Getting Comfortable Being Uncomfortable


Will Leesburg and Dave Hall
"Big Bear" Will Leesburg

Will Leesburg is my nemesis. As far as nemesises (nemesisi?) go he’s a pretty good one to have. It’s hard not to like the guy. His personality is as large as he is, and damn, that boy is big. Until he showed up I was the biggest guy in class, now I get to feel what the smaller guys feel when they roll with me...I should be ashamed of myself, but I'm not.


Will started training at Lionheart a few months after I did. He had absolutely no experience with jiu-jitsu, unlike myself who had had a few years of getting beaten up by more advanced guys who seemed to like to train with me as long as I didn’t actually know very much. In all fairness, they were all members of established schools and I was just glomming on to a club. They didn’t owe me any instruction, but it was from these guys that I learned the very first lesson of jiu-jitsu. Get comfortable being uncomfortable.

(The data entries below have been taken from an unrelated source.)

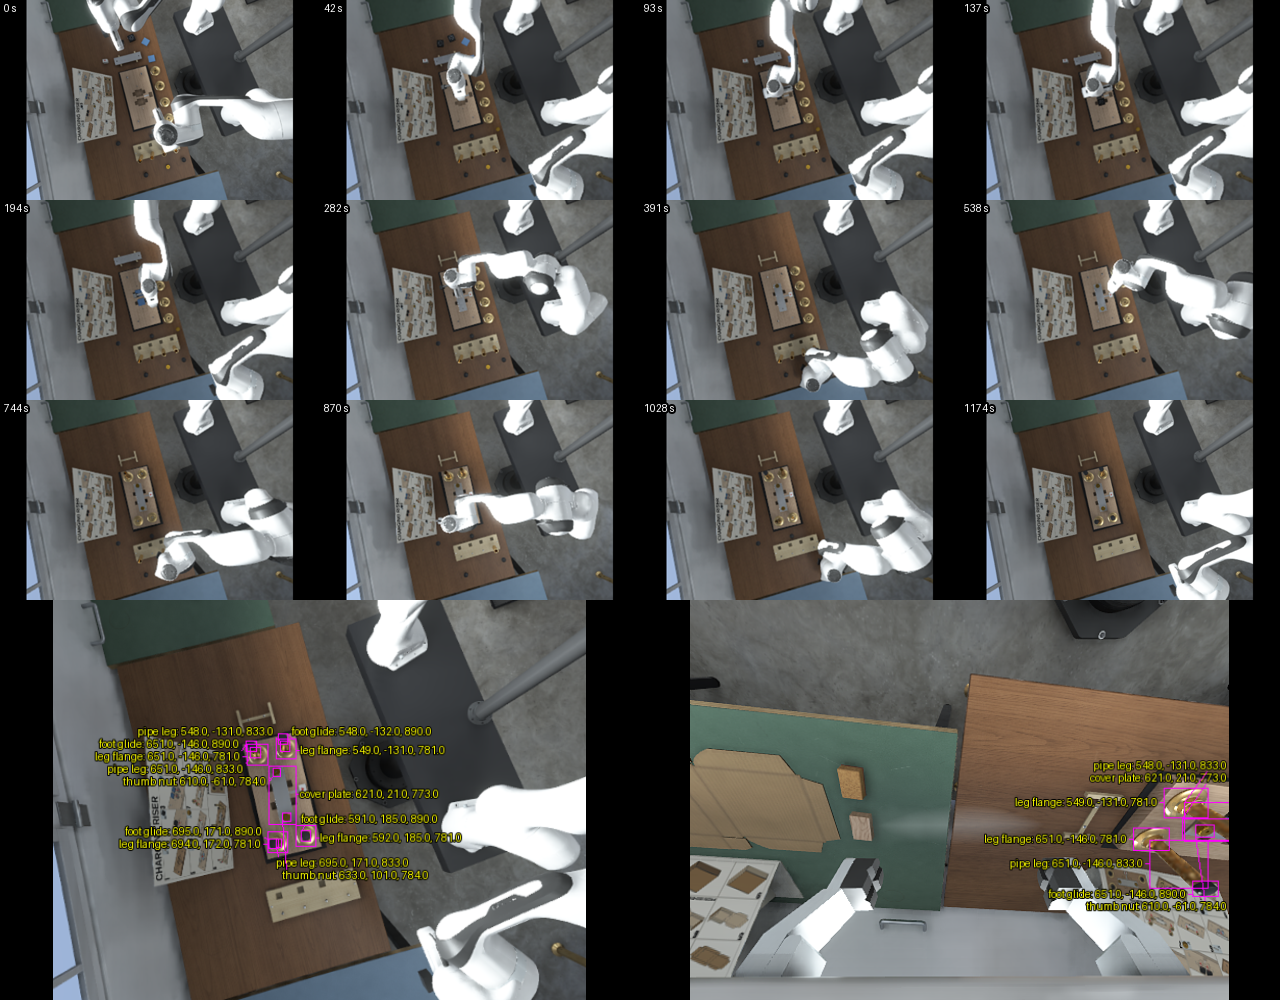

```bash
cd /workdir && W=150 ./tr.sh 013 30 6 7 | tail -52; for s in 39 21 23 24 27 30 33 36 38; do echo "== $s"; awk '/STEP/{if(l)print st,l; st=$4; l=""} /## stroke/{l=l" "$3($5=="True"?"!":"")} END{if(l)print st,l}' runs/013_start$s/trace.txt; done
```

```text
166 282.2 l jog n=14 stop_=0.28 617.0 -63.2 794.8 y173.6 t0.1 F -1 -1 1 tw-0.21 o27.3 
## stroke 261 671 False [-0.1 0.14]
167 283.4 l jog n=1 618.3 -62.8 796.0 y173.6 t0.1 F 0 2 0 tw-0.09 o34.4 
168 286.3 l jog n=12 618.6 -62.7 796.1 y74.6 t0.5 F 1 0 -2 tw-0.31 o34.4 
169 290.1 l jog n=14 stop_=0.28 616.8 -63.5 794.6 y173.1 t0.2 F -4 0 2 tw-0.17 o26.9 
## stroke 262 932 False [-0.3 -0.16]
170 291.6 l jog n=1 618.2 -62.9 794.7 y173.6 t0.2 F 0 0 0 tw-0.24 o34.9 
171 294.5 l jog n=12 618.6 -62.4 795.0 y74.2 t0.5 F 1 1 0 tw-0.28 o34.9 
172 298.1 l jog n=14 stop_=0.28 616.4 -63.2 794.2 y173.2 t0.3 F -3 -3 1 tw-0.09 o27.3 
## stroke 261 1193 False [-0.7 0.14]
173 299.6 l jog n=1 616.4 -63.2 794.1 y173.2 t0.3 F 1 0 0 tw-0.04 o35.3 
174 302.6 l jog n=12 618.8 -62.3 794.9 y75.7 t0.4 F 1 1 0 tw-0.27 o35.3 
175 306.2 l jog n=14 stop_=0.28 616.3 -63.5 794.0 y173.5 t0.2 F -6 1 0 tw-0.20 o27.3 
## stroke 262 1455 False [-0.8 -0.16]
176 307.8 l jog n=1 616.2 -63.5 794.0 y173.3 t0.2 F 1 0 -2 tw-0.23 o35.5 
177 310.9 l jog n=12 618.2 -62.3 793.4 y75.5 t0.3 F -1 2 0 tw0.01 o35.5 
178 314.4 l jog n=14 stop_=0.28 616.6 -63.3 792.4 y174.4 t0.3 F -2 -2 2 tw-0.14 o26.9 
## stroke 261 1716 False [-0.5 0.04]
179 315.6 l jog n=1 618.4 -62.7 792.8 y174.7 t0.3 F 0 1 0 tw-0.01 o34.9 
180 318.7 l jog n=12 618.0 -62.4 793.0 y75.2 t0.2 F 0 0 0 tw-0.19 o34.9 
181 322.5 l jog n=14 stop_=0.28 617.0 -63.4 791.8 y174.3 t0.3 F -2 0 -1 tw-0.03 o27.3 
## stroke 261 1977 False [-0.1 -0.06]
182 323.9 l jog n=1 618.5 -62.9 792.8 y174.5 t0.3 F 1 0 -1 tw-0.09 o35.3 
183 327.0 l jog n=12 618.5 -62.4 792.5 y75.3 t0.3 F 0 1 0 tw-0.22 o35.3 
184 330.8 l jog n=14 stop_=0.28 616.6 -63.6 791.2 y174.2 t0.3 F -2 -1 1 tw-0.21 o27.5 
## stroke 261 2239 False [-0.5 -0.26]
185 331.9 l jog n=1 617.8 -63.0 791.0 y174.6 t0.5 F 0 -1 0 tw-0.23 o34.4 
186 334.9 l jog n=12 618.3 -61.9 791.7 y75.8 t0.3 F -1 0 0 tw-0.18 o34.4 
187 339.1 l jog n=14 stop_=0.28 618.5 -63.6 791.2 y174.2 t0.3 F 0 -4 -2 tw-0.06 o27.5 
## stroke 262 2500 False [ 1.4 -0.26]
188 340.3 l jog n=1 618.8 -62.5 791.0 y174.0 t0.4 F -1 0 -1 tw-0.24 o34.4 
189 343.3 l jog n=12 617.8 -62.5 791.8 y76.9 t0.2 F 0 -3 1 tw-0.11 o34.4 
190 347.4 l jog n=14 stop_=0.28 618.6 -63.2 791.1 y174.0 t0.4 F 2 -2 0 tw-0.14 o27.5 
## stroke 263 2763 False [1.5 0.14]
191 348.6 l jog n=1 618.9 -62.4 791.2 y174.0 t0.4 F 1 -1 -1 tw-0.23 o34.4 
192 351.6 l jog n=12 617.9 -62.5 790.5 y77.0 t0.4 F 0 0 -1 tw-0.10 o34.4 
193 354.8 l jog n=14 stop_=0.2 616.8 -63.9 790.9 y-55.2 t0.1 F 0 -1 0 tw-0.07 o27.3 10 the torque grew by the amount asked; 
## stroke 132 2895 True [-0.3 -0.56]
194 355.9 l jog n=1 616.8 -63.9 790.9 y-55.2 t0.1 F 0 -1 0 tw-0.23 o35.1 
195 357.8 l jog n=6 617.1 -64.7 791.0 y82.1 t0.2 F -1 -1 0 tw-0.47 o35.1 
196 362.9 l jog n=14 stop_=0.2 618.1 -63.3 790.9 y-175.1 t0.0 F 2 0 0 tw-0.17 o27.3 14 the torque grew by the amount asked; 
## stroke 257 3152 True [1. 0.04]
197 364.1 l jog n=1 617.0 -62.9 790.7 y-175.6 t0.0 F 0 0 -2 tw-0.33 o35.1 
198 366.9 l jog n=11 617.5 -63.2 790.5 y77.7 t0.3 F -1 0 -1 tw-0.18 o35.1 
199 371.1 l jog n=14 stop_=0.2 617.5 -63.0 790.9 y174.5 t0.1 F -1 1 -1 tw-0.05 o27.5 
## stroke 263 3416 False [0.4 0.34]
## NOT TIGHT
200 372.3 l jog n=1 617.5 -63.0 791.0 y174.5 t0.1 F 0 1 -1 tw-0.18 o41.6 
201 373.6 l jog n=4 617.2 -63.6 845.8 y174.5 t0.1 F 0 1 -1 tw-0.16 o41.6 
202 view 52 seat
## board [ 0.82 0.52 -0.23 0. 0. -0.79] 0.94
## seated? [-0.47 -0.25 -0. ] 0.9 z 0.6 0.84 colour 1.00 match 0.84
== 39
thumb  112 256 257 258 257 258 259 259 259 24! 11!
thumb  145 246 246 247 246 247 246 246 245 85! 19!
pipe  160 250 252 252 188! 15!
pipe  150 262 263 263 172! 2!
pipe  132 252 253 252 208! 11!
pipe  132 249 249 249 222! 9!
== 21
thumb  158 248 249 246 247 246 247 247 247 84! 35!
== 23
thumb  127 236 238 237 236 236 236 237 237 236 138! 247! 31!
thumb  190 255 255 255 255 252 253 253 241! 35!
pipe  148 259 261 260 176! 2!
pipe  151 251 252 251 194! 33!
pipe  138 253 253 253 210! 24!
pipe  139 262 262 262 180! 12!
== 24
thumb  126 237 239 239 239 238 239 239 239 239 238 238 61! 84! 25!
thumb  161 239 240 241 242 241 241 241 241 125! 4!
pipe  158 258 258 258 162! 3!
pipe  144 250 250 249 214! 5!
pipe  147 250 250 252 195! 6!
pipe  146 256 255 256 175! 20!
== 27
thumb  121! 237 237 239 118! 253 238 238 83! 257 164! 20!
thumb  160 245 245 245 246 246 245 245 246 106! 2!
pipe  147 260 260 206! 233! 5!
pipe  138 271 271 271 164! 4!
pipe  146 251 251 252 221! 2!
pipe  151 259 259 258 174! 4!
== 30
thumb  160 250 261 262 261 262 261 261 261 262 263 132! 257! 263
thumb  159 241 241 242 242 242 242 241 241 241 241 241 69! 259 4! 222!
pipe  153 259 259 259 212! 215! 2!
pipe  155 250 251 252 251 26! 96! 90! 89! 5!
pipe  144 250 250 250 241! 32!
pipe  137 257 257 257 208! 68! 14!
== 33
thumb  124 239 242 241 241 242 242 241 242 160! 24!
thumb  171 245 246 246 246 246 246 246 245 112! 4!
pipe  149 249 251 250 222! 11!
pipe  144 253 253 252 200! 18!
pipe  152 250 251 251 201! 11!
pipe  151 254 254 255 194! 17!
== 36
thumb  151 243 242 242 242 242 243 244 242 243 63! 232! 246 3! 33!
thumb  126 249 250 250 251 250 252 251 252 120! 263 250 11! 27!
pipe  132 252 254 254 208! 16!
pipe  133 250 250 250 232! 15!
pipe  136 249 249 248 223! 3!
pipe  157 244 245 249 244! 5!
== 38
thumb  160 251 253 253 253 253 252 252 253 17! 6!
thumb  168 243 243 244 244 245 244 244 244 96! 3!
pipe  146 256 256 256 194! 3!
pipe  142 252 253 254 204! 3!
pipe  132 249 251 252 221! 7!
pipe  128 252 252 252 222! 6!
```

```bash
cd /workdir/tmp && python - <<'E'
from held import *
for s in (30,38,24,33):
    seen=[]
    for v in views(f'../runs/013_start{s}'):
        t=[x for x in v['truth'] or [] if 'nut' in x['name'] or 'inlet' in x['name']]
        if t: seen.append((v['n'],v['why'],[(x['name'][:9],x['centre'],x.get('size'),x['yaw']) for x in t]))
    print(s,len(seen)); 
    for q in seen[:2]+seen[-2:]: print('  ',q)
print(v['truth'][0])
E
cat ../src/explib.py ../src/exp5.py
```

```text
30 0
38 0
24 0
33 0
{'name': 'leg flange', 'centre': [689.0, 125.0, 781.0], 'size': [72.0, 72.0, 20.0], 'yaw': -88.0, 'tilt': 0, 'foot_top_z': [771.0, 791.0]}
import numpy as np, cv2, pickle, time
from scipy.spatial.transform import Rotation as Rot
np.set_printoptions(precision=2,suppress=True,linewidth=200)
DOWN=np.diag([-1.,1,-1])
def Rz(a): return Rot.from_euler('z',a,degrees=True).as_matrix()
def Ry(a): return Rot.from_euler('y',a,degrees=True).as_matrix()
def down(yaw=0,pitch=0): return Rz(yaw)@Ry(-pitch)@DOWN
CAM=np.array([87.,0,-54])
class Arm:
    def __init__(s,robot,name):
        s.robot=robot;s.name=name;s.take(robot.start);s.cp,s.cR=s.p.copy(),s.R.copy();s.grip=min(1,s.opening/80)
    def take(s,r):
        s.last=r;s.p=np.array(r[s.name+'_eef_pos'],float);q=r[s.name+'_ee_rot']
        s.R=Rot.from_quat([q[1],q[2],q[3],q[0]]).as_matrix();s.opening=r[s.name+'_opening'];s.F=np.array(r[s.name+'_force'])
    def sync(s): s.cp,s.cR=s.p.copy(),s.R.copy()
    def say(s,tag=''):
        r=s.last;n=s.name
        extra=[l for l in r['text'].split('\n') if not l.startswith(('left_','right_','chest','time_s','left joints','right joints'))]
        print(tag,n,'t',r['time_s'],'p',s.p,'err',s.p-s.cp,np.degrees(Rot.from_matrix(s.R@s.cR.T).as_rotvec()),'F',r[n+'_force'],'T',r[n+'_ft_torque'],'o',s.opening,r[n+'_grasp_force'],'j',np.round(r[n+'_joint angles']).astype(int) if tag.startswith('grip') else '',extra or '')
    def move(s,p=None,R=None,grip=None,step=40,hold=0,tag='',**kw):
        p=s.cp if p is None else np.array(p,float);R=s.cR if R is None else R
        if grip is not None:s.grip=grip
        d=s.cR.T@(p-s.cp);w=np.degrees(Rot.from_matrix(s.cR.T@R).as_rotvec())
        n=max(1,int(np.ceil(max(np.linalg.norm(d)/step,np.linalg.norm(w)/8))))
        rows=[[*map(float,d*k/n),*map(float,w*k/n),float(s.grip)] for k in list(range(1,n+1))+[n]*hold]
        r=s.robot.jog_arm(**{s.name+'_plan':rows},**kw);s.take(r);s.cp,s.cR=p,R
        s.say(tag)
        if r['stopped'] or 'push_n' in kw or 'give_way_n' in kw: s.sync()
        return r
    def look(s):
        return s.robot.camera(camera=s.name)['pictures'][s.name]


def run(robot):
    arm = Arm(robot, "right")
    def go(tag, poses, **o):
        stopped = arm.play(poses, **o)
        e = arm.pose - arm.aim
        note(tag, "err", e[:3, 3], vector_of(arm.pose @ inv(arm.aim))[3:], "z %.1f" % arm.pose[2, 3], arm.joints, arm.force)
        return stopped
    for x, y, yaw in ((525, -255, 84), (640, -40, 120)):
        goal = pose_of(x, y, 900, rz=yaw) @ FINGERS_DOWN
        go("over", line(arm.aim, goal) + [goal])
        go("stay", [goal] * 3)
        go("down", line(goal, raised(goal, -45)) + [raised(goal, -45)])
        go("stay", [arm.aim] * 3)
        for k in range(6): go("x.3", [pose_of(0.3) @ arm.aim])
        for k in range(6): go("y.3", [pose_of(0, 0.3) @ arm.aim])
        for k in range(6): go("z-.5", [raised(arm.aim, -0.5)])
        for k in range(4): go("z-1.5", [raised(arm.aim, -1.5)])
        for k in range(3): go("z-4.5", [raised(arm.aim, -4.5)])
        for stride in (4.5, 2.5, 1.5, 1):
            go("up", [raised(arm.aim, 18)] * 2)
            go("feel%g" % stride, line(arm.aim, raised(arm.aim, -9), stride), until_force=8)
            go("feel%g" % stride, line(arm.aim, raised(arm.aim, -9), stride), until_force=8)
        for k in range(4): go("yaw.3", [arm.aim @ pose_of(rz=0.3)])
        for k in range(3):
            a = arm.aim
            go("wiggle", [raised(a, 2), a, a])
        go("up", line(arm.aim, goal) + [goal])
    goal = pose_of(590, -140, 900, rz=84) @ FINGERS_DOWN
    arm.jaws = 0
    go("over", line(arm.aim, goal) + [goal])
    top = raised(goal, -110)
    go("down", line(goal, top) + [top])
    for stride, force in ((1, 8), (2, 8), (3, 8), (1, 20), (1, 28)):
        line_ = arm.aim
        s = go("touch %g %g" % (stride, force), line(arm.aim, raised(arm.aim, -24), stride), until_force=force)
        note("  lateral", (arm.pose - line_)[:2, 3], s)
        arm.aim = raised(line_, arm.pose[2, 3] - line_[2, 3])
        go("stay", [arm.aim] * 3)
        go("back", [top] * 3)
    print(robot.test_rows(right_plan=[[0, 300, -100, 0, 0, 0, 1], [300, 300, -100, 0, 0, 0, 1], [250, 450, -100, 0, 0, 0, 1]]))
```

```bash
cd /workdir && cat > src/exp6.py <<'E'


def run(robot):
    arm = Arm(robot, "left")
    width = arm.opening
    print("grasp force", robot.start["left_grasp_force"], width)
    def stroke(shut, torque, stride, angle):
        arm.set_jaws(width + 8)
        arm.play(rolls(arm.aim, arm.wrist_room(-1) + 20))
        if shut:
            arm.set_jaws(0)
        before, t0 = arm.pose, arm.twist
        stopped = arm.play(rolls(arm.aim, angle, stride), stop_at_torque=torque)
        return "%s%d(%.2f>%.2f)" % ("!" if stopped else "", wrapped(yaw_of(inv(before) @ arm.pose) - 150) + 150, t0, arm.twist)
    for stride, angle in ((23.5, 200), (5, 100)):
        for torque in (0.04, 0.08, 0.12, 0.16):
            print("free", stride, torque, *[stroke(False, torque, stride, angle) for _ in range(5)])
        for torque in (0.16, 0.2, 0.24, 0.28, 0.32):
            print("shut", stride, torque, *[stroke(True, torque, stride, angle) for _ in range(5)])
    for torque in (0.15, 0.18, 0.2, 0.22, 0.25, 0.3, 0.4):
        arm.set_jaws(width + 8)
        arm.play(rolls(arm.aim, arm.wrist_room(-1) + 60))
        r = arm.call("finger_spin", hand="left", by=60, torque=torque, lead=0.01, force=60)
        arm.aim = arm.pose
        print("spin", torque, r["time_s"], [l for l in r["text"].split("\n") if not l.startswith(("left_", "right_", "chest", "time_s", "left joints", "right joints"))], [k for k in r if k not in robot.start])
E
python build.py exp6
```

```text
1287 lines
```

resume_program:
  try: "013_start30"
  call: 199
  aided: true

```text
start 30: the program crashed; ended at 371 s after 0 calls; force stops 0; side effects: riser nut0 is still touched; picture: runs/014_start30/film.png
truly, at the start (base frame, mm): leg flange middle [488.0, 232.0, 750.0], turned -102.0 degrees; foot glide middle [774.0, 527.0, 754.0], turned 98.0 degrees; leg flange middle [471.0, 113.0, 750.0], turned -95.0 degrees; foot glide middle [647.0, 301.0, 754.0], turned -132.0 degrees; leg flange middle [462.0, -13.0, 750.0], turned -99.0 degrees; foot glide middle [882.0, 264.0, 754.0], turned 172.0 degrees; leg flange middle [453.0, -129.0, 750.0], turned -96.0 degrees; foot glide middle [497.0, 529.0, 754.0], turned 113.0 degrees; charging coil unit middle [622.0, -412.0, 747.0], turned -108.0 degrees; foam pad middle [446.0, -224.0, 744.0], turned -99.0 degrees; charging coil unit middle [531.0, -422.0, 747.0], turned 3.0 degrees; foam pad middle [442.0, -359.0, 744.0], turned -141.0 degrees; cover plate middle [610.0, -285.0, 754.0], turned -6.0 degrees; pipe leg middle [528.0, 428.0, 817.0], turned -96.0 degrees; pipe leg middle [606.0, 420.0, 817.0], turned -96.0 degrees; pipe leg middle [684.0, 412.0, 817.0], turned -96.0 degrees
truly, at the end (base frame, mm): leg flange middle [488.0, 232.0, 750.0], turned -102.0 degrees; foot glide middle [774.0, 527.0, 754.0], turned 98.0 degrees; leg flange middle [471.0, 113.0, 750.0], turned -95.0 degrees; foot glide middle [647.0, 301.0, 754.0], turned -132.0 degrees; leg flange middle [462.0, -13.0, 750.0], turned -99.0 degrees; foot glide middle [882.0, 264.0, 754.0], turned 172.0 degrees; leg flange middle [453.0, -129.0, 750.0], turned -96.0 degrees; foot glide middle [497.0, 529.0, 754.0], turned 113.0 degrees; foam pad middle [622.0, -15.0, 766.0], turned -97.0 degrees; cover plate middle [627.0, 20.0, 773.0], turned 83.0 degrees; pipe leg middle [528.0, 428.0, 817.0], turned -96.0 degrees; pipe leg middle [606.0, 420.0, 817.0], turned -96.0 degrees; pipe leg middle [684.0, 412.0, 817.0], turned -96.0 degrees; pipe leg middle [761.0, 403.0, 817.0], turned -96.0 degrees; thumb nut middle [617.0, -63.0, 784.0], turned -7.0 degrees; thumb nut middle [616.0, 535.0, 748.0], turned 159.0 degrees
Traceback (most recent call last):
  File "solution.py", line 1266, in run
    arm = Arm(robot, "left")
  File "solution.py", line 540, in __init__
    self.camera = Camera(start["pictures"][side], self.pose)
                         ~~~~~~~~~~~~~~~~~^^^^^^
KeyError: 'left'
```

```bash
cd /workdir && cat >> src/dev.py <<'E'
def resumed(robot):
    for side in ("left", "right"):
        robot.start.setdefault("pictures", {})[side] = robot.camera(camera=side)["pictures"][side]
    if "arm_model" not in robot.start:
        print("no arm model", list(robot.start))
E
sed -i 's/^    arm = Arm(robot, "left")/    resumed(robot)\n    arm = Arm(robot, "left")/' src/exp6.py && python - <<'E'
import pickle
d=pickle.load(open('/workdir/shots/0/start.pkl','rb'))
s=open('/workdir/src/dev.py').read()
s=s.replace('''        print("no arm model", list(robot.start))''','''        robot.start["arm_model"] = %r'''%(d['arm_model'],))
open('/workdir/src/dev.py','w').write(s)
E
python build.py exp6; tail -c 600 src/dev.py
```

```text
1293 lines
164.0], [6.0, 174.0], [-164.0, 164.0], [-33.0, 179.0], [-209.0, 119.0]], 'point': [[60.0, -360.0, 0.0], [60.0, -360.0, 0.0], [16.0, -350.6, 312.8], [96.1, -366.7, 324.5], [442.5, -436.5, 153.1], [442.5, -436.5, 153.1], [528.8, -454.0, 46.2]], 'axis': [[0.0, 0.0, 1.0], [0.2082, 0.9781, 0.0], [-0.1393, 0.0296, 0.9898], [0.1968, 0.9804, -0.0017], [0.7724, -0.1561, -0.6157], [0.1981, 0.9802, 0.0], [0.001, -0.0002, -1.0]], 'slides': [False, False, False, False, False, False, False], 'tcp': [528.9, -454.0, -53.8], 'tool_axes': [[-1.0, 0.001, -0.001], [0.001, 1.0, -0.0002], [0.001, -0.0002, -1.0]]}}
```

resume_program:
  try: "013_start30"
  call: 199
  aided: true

I know, it doesn’t sound like a very pleasant lesson to learn. In truth, it’s not, especially when some 250 pound dude is sitting on your head. But I’ve found that’s the way with the most important ones. They suck to learn, but once learned they bring a lot of value.


Will is my nemesis because he brings that lesson, get comfortable being uncomfortable, to bear every time we roll. I mentioned that Will is big. He is. He’s a good two inches taller than me and anywhere from 80 to 100 pounds heavier. I give that range because as big guys our weight fluctuates a good bit depending on the time of year and where we are in our personal cycles of Geez, I gotta get this weight off/Screw it, I’m always gonna be big.


When he first joined the gym I generally had the upper hand. Will is big, but he's also very athletic. He played football in high school and college and even at 37 retains a lot of the explosive, quickness that made him so devastating on the offensive line. As I said, however, he was completely new to jiu-jitsu. The first time I caught him with a cross collar choke from the closed guard he looked at me wide eyed and said, “Wait, that’s a thing? You can do that?” “Yep.” I replied with more than a little pride.


I haven’t caught him with that cross collar since.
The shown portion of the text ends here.